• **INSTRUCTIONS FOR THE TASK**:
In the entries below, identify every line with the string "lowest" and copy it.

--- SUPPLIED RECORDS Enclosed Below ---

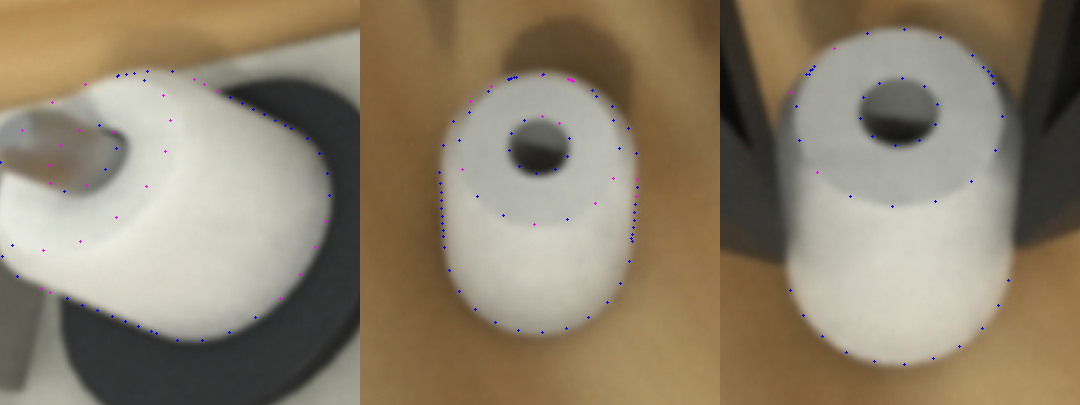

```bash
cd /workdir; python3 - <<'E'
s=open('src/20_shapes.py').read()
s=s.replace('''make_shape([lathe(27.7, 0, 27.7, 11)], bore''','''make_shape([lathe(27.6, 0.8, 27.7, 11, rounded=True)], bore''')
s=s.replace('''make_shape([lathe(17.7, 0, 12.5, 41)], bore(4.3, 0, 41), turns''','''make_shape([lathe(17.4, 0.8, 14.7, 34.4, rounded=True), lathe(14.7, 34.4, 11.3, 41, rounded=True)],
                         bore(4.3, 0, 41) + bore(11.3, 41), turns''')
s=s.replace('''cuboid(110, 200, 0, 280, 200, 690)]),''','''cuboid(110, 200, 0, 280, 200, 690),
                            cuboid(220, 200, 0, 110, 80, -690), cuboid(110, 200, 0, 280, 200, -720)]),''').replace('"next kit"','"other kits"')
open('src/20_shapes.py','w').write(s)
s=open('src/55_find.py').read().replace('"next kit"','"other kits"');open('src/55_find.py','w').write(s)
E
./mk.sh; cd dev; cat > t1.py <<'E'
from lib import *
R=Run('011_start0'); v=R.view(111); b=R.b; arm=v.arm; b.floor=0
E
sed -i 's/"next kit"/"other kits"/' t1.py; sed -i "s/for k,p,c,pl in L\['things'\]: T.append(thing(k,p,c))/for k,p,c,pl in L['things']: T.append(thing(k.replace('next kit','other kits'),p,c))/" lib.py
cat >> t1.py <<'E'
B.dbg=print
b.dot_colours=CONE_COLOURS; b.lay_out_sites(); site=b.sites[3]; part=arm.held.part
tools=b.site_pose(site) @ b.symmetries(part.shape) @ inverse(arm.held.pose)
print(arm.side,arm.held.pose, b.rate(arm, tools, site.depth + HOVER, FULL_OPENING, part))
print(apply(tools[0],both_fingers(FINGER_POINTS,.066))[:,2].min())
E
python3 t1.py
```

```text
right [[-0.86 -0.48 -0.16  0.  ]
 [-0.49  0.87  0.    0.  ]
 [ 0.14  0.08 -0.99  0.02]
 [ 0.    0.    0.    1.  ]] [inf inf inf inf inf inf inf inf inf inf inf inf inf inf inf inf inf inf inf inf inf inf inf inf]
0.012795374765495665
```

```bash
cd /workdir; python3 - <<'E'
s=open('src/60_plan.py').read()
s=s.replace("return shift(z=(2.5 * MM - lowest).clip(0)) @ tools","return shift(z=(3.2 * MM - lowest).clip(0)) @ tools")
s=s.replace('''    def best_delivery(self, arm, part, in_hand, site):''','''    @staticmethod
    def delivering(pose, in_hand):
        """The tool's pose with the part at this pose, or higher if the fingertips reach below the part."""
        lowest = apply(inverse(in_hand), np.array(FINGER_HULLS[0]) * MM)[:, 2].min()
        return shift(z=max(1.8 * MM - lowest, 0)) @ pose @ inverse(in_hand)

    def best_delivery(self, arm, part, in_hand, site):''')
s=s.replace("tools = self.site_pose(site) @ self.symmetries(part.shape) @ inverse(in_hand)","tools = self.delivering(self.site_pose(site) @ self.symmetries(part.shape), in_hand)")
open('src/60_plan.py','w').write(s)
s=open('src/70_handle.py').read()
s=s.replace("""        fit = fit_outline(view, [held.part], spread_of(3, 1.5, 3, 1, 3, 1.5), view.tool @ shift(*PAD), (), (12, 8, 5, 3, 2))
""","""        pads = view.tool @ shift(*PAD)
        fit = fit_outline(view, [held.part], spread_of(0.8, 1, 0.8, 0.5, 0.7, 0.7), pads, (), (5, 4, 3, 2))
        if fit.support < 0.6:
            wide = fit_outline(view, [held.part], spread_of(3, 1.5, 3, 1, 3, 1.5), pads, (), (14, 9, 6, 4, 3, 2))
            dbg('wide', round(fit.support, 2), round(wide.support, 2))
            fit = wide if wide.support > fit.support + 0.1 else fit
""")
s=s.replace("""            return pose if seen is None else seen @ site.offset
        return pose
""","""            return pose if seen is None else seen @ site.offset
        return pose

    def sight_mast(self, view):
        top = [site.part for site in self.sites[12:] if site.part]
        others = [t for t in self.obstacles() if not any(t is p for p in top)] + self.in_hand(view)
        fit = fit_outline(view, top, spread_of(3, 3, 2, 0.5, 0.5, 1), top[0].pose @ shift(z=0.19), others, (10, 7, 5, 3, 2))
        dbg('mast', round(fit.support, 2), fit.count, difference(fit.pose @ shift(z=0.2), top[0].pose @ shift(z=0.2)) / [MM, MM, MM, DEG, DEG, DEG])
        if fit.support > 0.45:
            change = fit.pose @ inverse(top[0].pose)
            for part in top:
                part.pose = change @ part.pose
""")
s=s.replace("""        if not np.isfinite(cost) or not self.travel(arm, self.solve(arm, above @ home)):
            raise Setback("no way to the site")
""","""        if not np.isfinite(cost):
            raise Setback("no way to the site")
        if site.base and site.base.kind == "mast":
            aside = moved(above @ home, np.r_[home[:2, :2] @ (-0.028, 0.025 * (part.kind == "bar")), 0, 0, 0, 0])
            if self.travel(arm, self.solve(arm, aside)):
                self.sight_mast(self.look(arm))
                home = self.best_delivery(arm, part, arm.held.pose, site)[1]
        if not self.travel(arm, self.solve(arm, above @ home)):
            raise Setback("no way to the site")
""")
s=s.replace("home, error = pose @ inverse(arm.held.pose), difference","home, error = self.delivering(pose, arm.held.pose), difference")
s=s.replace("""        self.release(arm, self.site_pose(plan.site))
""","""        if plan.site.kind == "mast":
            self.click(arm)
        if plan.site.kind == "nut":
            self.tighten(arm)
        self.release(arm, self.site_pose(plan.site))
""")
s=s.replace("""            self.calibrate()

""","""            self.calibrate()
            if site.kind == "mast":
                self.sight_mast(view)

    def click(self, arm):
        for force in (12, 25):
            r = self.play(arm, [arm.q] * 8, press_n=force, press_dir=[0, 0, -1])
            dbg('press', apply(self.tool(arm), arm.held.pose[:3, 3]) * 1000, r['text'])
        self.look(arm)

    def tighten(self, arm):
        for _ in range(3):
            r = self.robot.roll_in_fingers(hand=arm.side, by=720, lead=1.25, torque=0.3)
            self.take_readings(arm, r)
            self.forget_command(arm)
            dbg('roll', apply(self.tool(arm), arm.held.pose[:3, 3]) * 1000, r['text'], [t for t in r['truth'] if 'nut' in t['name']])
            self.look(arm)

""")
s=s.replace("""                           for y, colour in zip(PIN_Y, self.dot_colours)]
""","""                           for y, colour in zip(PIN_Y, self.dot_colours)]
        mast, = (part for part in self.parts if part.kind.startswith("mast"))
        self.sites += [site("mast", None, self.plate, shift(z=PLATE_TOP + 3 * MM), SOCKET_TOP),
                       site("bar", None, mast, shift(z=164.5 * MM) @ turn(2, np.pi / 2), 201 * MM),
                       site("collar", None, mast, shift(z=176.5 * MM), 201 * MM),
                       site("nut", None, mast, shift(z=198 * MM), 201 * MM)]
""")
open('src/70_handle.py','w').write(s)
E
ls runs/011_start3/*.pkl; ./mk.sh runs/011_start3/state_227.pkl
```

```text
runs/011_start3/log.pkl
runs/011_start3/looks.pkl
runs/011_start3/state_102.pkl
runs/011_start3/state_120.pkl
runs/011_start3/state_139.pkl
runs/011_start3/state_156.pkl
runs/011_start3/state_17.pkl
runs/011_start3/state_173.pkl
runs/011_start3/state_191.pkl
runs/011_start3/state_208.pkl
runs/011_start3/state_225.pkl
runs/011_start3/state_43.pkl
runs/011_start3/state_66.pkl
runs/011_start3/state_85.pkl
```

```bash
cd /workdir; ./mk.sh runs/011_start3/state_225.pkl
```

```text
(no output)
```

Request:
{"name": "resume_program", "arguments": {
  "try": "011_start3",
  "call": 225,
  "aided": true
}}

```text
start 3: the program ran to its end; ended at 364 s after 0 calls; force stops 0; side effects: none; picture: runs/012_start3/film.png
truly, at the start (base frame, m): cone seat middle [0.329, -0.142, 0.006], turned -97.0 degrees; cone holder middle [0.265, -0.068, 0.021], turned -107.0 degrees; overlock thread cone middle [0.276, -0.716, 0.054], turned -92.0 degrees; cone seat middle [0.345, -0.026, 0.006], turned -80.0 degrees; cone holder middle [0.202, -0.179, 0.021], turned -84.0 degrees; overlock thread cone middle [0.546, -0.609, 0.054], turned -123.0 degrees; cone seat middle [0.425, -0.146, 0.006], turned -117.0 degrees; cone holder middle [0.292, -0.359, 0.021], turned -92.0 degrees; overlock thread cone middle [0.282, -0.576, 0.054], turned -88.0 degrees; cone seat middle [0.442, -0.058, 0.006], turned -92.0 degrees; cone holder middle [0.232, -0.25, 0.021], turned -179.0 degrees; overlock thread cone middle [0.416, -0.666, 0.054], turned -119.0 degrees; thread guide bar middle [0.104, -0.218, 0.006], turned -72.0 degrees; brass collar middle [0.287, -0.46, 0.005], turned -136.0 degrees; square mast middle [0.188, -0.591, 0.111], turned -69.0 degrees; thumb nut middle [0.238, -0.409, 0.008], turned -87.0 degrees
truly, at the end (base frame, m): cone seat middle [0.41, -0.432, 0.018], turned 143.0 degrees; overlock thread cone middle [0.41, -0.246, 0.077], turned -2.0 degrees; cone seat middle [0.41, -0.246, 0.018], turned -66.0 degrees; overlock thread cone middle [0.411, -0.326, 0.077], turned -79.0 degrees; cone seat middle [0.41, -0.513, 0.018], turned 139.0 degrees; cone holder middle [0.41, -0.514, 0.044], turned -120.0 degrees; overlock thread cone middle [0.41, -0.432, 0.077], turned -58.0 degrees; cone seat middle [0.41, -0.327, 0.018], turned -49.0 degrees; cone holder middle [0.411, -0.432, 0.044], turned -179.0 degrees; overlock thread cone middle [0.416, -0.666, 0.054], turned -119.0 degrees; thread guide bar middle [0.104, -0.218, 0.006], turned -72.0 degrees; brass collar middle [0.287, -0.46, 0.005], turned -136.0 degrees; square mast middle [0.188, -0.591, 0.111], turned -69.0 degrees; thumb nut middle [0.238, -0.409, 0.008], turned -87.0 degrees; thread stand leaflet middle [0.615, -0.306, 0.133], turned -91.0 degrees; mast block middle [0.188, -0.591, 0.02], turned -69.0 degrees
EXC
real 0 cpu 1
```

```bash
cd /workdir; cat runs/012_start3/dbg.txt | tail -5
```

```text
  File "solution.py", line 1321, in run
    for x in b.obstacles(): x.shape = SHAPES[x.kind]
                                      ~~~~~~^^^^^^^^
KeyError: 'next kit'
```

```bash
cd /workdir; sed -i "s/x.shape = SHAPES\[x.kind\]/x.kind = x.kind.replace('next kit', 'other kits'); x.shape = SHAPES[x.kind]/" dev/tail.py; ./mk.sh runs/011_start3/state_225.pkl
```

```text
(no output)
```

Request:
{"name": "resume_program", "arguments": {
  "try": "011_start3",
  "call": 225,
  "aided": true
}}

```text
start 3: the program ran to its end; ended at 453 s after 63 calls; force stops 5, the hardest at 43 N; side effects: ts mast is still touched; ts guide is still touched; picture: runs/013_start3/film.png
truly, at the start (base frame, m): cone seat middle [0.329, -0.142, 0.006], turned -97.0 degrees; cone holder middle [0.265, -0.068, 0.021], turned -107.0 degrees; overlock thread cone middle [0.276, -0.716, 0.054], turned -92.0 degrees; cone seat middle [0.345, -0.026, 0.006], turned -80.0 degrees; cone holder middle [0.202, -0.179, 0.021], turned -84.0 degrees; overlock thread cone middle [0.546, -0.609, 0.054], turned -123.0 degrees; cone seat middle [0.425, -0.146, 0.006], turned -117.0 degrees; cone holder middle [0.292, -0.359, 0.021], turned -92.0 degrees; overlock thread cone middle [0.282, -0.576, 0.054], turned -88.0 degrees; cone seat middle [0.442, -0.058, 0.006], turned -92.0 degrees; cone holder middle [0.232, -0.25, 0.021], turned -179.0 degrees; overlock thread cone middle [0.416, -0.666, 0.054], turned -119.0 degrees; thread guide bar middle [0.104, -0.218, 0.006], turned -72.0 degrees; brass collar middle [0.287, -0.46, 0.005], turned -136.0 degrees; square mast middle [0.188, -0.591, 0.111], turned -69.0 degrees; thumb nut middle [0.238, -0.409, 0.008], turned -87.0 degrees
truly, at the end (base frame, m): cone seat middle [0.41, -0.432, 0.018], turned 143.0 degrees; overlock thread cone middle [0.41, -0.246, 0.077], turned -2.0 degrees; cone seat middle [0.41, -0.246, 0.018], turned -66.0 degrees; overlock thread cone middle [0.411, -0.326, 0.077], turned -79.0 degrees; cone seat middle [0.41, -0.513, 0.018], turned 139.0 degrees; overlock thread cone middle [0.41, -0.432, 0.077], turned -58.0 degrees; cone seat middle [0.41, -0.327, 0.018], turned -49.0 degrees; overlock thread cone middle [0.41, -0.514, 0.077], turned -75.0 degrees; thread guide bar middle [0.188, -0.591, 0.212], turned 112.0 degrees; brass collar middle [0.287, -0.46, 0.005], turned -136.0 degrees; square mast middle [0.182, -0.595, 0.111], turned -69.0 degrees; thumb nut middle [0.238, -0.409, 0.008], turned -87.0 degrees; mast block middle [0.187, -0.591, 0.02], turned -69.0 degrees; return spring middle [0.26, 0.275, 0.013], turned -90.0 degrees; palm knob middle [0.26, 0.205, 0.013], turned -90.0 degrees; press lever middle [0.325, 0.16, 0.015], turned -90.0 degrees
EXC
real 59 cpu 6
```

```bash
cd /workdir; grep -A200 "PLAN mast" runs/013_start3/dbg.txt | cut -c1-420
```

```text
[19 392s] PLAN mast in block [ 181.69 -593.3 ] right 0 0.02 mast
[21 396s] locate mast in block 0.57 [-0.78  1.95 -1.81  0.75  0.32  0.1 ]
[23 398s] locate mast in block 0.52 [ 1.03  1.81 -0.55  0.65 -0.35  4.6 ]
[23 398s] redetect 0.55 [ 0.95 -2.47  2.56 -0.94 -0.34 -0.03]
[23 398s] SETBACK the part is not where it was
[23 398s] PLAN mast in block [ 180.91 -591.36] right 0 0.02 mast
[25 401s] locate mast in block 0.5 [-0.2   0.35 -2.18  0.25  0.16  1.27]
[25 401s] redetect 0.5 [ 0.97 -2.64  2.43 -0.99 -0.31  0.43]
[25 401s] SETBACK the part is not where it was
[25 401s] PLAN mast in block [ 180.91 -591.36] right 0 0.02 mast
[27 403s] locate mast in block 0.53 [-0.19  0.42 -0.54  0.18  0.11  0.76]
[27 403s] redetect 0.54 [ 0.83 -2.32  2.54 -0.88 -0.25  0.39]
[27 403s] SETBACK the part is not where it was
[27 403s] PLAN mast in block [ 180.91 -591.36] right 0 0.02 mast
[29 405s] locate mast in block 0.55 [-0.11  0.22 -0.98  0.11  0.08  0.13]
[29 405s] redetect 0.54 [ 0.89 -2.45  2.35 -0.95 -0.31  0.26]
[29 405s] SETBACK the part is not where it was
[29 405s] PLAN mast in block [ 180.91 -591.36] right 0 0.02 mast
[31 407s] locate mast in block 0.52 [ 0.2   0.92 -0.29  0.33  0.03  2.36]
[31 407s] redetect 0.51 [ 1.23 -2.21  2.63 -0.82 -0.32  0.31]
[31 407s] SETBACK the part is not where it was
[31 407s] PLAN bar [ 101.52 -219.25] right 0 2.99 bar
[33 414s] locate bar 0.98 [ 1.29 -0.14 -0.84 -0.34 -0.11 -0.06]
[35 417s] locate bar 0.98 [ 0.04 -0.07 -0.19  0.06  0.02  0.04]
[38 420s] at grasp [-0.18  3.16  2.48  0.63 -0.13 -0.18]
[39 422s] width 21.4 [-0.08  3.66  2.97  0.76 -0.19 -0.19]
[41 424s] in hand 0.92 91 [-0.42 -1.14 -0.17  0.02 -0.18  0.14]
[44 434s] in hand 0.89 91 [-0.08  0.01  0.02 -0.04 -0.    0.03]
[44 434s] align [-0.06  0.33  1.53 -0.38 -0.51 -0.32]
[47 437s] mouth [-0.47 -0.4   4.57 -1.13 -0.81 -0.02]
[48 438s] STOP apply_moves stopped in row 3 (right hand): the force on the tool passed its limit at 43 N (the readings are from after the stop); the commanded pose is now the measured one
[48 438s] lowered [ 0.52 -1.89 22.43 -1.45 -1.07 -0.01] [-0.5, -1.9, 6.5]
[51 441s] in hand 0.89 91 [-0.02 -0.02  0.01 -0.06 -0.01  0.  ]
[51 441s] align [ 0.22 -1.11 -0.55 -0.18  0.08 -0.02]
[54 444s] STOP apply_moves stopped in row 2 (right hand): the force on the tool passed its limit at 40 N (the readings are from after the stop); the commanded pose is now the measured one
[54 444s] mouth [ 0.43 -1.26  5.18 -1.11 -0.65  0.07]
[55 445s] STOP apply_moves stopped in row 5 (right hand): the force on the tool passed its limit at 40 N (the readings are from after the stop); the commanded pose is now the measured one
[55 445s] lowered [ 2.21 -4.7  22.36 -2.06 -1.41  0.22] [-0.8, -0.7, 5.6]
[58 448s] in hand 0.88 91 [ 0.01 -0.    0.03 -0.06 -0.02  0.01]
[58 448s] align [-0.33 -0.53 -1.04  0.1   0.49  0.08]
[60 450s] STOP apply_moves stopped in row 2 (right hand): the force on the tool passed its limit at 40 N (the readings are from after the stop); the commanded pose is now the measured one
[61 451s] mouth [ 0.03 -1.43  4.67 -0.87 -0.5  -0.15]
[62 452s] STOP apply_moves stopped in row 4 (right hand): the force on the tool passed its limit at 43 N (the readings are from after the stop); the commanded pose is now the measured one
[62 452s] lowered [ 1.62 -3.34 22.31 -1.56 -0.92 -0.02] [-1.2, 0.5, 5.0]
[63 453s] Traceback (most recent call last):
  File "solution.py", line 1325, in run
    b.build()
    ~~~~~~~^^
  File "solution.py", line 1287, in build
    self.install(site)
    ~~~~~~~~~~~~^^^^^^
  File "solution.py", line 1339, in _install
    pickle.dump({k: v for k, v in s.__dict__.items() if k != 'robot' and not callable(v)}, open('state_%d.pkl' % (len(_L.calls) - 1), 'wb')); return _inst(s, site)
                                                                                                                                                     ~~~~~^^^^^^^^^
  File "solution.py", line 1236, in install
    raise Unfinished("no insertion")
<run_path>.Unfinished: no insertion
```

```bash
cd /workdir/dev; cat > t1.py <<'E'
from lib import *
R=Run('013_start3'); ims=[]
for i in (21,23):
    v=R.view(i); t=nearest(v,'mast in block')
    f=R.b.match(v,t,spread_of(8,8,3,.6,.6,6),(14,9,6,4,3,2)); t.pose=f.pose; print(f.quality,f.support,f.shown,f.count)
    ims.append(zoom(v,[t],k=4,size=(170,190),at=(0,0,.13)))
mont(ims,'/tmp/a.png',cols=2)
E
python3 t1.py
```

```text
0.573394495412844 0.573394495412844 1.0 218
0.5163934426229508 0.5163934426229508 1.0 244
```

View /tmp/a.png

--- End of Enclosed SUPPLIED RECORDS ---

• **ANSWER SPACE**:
s=s.replace("return shift(z=(2.5 * MM - lowest).clip(0)) @ tools","return shift(z=(3.2 * MM - lowest).clip(0)) @ tools")
        lowest = apply(inverse(in_hand), np.array(FINGER_HULLS[0]) * MM)[:, 2].min()
        return shift(z=max(1.8 * MM - lowest, 0)) @ pose @ inverse(in_hand)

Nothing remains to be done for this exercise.